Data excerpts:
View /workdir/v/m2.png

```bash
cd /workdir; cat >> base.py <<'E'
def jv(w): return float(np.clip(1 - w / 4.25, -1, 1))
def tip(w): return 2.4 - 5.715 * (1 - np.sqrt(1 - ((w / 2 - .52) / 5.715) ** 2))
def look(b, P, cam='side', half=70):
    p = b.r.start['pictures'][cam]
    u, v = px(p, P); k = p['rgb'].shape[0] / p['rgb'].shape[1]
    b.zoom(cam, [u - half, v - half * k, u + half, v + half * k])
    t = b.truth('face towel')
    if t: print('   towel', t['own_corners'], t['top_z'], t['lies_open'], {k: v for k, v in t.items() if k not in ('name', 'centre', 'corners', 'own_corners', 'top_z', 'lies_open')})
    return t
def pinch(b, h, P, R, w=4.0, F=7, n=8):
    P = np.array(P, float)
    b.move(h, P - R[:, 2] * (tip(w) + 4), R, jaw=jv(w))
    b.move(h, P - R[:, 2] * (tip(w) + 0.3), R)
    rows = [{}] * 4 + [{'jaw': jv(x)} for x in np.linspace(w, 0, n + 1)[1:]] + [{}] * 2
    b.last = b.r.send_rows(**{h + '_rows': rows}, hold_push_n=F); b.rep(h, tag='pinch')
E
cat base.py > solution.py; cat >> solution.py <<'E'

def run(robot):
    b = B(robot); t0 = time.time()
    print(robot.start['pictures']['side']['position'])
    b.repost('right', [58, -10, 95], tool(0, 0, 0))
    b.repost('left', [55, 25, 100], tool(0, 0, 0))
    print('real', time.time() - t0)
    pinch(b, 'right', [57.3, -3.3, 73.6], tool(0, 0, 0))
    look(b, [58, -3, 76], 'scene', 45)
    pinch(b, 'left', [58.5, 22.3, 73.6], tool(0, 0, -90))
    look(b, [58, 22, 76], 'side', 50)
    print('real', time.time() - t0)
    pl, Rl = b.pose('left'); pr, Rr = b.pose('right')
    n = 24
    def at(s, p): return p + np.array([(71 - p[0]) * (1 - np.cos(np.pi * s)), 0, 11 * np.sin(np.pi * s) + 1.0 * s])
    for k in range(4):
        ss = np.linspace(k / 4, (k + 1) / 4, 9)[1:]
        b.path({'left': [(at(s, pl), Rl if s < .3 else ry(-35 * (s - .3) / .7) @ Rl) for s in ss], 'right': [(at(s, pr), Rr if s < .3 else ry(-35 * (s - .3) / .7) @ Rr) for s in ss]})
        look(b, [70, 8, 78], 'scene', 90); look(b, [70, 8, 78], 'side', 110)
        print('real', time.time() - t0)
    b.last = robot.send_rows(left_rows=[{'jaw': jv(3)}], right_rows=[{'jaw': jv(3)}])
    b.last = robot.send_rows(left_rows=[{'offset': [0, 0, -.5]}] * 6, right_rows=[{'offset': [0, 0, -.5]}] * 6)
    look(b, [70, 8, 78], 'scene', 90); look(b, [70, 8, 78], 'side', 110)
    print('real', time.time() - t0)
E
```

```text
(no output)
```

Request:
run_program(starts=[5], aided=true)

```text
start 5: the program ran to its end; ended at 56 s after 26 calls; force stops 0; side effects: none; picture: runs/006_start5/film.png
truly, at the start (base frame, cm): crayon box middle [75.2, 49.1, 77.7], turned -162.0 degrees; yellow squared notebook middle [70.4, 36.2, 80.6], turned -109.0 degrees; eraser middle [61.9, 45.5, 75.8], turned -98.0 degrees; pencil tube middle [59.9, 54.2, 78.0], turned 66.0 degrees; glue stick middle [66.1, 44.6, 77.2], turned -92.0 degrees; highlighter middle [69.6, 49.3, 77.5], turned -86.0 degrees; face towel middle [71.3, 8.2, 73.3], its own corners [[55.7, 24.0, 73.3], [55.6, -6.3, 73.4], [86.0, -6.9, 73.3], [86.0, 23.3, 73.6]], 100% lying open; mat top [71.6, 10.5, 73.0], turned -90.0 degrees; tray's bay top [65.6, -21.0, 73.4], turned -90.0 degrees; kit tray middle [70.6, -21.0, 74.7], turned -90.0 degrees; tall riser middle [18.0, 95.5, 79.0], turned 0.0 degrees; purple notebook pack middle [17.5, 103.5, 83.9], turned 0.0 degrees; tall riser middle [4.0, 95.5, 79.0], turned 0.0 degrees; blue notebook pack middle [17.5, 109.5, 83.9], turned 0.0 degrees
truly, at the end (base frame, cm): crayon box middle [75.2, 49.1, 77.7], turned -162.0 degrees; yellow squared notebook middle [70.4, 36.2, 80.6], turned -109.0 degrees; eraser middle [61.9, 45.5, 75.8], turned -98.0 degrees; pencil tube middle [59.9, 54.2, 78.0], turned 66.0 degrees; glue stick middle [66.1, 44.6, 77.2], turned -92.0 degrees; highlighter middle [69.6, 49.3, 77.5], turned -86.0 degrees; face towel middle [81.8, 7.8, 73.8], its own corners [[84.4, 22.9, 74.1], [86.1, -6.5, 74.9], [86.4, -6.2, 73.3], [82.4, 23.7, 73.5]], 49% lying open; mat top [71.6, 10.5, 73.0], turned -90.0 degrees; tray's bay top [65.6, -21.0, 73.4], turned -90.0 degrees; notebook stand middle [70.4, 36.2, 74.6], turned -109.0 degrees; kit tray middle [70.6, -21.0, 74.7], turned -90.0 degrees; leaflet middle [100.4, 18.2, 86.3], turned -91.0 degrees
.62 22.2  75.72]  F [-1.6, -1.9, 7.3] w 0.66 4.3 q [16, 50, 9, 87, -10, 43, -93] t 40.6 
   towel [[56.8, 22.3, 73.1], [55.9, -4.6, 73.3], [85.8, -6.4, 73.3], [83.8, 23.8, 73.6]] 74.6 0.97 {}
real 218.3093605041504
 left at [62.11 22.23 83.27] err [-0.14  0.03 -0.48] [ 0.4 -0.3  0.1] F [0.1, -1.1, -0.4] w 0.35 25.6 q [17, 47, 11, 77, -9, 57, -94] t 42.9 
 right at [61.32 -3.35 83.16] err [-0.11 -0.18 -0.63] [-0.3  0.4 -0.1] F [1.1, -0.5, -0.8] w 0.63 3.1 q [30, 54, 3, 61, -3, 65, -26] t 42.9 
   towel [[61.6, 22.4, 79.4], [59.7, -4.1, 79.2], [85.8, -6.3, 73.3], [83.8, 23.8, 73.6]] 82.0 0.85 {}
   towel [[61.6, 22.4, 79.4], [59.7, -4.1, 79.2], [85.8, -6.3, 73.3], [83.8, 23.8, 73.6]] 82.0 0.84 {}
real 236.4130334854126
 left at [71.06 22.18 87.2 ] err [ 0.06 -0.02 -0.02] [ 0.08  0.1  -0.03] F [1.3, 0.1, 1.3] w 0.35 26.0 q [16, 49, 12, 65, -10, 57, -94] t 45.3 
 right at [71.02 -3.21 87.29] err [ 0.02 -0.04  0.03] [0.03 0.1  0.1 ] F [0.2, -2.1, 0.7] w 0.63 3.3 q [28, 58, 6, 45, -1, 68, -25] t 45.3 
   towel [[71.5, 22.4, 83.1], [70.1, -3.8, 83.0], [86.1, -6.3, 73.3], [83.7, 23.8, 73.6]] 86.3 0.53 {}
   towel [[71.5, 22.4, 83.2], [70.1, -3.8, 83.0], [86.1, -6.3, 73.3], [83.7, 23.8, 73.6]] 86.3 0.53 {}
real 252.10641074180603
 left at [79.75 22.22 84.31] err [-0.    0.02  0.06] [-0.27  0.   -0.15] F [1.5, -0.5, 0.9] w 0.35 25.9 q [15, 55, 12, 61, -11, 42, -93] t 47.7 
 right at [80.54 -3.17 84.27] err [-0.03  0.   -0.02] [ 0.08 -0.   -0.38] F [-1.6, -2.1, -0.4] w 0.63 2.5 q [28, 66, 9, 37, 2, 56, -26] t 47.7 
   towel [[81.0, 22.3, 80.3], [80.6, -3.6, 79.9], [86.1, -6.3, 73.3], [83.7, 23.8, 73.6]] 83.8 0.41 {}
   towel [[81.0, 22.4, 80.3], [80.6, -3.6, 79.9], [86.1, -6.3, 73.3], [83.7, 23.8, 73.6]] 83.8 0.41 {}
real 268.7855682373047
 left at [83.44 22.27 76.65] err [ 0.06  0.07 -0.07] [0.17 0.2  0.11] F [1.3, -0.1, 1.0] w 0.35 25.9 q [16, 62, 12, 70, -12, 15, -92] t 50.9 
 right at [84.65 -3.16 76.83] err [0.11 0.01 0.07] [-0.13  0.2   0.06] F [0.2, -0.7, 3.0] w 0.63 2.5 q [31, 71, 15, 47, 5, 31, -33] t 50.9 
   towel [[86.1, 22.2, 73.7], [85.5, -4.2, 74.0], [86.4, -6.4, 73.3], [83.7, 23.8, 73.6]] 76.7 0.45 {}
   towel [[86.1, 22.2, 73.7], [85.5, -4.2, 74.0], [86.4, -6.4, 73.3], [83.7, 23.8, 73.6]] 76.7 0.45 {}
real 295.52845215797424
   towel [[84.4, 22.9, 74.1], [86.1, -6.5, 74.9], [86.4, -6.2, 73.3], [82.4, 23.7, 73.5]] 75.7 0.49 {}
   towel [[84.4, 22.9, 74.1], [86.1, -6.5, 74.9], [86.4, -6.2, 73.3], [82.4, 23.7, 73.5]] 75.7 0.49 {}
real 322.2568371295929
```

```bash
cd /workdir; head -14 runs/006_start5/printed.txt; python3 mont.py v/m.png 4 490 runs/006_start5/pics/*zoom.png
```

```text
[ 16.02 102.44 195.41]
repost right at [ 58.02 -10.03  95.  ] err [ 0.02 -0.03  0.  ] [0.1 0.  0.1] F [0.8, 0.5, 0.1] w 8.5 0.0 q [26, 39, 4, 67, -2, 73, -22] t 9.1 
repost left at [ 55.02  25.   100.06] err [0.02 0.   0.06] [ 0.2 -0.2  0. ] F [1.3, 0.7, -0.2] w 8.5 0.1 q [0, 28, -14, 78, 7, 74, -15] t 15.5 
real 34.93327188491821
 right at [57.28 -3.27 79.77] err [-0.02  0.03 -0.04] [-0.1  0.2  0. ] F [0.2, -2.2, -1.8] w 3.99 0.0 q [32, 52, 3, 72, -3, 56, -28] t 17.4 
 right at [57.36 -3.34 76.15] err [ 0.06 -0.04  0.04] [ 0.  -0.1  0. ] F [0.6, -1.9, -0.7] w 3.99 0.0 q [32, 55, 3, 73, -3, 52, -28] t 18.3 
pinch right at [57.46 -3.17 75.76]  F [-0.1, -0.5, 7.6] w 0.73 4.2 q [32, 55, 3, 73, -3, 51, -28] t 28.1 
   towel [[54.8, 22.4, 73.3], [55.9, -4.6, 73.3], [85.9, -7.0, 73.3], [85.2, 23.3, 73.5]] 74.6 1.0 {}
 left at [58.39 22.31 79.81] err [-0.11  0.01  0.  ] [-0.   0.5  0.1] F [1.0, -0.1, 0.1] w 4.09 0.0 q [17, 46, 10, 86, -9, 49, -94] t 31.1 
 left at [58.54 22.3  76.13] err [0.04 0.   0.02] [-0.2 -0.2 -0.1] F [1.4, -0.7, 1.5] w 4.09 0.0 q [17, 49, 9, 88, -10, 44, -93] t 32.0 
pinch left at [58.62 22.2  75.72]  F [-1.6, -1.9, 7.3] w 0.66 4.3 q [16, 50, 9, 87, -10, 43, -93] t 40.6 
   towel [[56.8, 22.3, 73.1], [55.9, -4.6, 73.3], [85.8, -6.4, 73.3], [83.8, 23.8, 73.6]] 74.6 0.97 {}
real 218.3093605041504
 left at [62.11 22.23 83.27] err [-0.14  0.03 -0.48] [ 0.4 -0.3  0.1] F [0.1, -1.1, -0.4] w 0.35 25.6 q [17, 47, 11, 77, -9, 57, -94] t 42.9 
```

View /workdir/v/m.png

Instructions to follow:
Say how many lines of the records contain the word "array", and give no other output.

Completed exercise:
2